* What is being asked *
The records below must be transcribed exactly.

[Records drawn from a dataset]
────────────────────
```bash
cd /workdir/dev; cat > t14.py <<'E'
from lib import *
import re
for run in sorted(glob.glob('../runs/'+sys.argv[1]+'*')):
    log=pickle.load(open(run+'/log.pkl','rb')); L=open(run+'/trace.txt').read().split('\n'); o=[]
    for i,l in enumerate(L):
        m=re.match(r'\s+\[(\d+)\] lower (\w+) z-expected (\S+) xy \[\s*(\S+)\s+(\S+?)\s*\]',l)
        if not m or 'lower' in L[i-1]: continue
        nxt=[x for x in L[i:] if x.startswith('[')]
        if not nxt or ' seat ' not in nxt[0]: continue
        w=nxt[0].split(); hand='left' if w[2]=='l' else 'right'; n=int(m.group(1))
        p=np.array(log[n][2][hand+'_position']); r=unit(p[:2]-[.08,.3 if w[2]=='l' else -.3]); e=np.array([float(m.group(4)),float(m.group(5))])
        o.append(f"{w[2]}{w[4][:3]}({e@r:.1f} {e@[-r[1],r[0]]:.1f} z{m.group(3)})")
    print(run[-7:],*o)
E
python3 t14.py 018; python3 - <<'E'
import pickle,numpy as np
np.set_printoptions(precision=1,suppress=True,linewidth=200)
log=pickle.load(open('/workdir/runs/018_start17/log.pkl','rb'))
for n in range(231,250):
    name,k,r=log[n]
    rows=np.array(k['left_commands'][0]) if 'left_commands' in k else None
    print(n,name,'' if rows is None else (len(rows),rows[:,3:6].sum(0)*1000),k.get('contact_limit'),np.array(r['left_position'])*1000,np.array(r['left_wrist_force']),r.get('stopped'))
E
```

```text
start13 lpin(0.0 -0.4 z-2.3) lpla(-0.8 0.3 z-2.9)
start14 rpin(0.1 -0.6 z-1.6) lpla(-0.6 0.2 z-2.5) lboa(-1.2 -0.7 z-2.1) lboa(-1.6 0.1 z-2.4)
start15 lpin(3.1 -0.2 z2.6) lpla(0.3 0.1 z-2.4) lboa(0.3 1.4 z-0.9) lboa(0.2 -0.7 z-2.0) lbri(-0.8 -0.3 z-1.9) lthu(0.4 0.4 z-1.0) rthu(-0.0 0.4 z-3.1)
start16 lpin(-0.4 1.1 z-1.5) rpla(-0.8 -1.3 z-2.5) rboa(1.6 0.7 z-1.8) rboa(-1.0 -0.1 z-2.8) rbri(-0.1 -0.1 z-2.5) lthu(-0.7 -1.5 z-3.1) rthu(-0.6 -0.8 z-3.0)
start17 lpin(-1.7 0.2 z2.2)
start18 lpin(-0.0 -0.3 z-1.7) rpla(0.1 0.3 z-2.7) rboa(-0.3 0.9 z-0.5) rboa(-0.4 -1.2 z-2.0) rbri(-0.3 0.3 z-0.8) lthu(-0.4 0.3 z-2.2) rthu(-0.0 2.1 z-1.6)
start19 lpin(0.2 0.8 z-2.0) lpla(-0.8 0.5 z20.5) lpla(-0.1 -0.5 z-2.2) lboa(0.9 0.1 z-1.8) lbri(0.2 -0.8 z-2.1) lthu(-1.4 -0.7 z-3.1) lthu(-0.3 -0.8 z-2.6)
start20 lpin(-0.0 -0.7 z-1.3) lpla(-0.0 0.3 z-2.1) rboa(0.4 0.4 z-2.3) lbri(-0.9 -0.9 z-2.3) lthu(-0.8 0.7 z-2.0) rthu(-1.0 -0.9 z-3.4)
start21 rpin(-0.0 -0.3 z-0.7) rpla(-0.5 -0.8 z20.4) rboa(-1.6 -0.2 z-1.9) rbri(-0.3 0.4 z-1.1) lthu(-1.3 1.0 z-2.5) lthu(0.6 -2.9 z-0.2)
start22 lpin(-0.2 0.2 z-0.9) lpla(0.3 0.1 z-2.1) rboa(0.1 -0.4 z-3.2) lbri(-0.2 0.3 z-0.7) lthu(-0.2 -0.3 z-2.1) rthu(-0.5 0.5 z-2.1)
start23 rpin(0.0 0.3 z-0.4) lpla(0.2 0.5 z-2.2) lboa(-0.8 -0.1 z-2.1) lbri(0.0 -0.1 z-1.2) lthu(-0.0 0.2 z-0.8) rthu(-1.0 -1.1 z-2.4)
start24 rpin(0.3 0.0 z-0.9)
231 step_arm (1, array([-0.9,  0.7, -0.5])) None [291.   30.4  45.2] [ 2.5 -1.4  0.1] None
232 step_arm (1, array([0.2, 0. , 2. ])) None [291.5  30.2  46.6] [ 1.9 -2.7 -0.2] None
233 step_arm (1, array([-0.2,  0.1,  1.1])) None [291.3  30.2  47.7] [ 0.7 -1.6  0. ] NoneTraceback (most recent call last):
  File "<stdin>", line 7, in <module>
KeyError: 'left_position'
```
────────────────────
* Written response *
```bash
cd /workdir/dev; cat > t14.py <<'E'
from lib import *
import re
for run in sorted(glob.glob('../runs/'+sys.argv[1]+'*')):
    log=pickle.load(open(run+'/log.pkl','rb')); L=open(run+'/trace.txt').read().split('\n'); o=[]
    for i,l in enumerate(L):
        m=re.match(r'\s+\[(\d+)\] lower (\w+) z-expected (\S+) xy \[\s*(\S+)\s+(\S+?)\s*\]',l)
        if not m or 'lower' in L[i-1]: continue
        nxt=[x for x in L[i:] if x.startswith('[')]
        if not nxt or ' seat ' not in nxt[0]: continue
        w=nxt[0].split(); hand='left' if w[2]=='l' else 'right'; n=int(m.group(1))
        p=np.array(log[n][2][hand+'_position']); r=unit(p[:2]-[.08,.3 if w[2]=='l' else -.3]); e=np.array([float(m.group(4)),float(m.group(5))])
        o.append(f"{w[2]}{w[4][:3]}({e@r:.1f} {e@[-r[1],r[0]]:.1f} z{m.group(3)})")
    print(run[-7:],*o)
E
python3 t14.py 018; python3 - <<'E'
import pickle,numpy as np
np.set_printoptions(precision=1,suppress=True,linewidth=200)
log=pickle.load(open('/workdir/runs/018_start17/log.pkl','rb'))
for n in range(231,250):
    name,k,r=log[n]
    rows=np.array(k['left_commands'][0]) if 'left_commands' in k else None
    print(n,name,'' if rows is None else (len(rows),rows[:,3:6].sum(0)*1000),k.get('contact_limit'),np.array(r['left_position'])*1000,np.array(r['left_wrist_force']),r.get('stopped'))
E
```

```text
start13 lpin(0.0 -0.4 z-2.3) lpla(-0.8 0.3 z-2.9)
start14 rpin(0.1 -0.6 z-1.6) lpla(-0.6 0.2 z-2.5) lboa(-1.2 -0.7 z-2.1) lboa(-1.6 0.1 z-2.4)
start15 lpin(3.1 -0.2 z2.6) lpla(0.3 0.1 z-2.4) lboa(0.3 1.4 z-0.9) lboa(0.2 -0.7 z-2.0) lbri(-0.8 -0.3 z-1.9) lthu(0.4 0.4 z-1.0) rthu(-0.0 0.4 z-3.1)
start16 lpin(-0.4 1.1 z-1.5) rpla(-0.8 -1.3 z-2.5) rboa(1.6 0.7 z-1.8) rboa(-1.0 -0.1 z-2.8) rbri(-0.1 -0.1 z-2.5) lthu(-0.7 -1.5 z-3.1) rthu(-0.6 -0.8 z-3.0)
start17 lpin(-1.7 0.2 z2.2)
start18 lpin(-0.0 -0.3 z-1.7) rpla(0.1 0.3 z-2.7) rboa(-0.3 0.9 z-0.5) rboa(-0.4 -1.2 z-2.0) rbri(-0.3 0.3 z-0.8) lthu(-0.4 0.3 z-2.2) rthu(-0.0 2.1 z-1.6)
start19 lpin(0.2 0.8 z-2.0) lpla(-0.8 0.5 z20.5) lpla(-0.1 -0.5 z-2.2) lboa(0.9 0.1 z-1.8) lbri(0.2 -0.8 z-2.1) lthu(-1.4 -0.7 z-3.1) lthu(-0.3 -0.8 z-2.6)
start20 lpin(-0.0 -0.7 z-1.3) lpla(-0.0 0.3 z-2.1) rboa(0.4 0.4 z-2.3) lbri(-0.9 -0.9 z-2.3) lthu(-0.8 0.7 z-2.0) rthu(-1.0 -0.9 z-3.4)
start21 rpin(-0.0 -0.3 z-0.7) rpla(-0.5 -0.8 z20.4) rboa(-1.6 -0.2 z-1.9) rbri(-0.3 0.4 z-1.1) lthu(-1.3 1.0 z-2.5) lthu(0.6 -2.9 z-0.2)
start22 lpin(-0.2 0.2 z-0.9) lpla(0.3 0.1 z-2.1) rboa(0.1 -0.4 z-3.2) lbri(-0.2 0.3 z-0.7) lthu(-0.2 -0.3 z-2.1) rthu(-0.5 0.5 z-2.1)
start23 rpin(0.0 0.3 z-0.4) lpla(0.2 0.5 z-2.2) lboa(-0.8 -0.1 z-2.1) lbri(0.0 -0.1 z-1.2) lthu(-0.0 0.2 z-0.8) rthu(-1.0 -1.1 z-2.4)
start24 rpin(0.3 0.0 z-0.9)
231 step_arm (1, array([-0.9,  0.7, -0.5])) None [291.   30.4  45.2] [ 2.5 -1.4  0.1] None
232 step_arm (1, array([0.2, 0. , 2. ])) None [291.5  30.2  46.6] [ 1.9 -2.7 -0.2] None
233 step_arm (1, array([-0.2,  0.1,  1.1])) None [291.3  30.2  47.7] [ 0.7 -1.6  0. ] NoneTraceback (most recent call last):
  File "<stdin>", line 7, in <module>
KeyError: 'left_position'
```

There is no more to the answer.